Héroes individualistas, justicieros, que se enfrentan solos ante la adversidad, símbolo inequívoco de la lucha del hombre ante la muerte, ante los tiranos, ante los opresores, luchan por su vida, la libertad y la gloria…

Hay algo de fascinante en la tauromaquia, es el juego del cazador y el cazado, es la sangre, el descontrol, miedo y adrenalina que se siente proveniente del toro desesperado e impotente al momento de enfrentarse a la muerte, el toro es un animal que nunca le teme a nada y verlo allí lleno de pavor es algo que muy pocos tienen oportunidad de ver.

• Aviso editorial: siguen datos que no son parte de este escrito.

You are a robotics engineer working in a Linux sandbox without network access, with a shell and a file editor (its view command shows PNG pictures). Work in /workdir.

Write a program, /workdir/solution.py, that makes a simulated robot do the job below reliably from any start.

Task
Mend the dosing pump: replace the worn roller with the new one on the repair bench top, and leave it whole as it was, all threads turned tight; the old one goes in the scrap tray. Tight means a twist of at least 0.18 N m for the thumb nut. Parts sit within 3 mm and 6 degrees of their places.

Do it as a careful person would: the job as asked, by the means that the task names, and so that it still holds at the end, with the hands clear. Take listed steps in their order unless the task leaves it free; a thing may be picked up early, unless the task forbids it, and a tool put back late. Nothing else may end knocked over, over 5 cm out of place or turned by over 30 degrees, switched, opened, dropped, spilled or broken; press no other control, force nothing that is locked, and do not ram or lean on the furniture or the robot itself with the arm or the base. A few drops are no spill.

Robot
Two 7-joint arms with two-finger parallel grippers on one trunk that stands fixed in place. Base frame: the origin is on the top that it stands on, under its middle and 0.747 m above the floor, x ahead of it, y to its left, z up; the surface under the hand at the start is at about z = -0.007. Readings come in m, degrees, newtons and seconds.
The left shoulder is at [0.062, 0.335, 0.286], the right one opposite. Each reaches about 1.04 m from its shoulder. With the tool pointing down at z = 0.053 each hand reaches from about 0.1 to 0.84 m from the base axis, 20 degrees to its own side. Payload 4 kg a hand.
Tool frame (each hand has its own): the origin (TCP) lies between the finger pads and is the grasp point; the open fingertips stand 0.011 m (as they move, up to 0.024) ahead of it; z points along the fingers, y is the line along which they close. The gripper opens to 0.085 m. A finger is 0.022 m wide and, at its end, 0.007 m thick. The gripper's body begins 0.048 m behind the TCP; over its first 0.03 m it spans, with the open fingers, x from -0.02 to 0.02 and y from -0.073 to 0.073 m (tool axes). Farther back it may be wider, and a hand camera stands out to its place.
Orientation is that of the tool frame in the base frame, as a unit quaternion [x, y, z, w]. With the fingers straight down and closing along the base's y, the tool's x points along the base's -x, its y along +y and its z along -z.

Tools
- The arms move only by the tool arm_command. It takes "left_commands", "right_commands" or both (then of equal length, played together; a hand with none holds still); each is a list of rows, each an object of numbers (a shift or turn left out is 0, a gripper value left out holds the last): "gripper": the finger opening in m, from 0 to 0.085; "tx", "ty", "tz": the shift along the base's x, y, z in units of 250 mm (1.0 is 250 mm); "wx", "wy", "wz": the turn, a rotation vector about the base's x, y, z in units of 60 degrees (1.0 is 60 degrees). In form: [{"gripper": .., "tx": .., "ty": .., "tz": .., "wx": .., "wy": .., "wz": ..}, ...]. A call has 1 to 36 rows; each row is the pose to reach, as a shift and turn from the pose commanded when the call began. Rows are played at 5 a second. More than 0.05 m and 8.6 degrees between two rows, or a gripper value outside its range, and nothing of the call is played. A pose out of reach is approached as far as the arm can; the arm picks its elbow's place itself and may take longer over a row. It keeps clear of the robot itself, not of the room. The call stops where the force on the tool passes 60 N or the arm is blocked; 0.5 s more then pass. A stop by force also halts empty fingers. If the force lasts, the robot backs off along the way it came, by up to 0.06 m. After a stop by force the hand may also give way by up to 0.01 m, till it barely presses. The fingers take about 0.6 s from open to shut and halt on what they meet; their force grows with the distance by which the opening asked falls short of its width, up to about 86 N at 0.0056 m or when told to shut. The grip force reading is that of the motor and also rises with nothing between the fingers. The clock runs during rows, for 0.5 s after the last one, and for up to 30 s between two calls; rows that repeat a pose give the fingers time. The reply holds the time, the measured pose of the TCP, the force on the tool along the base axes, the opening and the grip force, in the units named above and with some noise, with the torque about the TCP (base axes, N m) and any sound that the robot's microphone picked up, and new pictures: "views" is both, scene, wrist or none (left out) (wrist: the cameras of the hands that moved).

Al principio te tapas los ojos, hay novatos que hasta vomitan, del toro casi puedes oler su sange, al principio te da asco pero luego lo disfrutas, la masa grita, sientes la euforia del público, te identificas con la soberbia altanera y despreciante del torero versus la patética humillación del vencido, tus ojos se abren, tus pupilas se dilatan, tu corazón late apresuradamente, tragas saliva sediento, terminas respirando con la boca abierta, te muerdes la lengua, muestras tus dientes, sonries, te liberas… es una sensación sádica, demoniaca, gozadora, única, especial, te llama, te envuelve, te domina, te llena, es como perderle el miedo al desafío y la muerte, no se… no puedo explicarla como verdaderamente quisiera, es una experiencia maravillosa y especial tan humana y sublime como perversa, es nuestra herencia, la esencia misma de nuestra humanidad.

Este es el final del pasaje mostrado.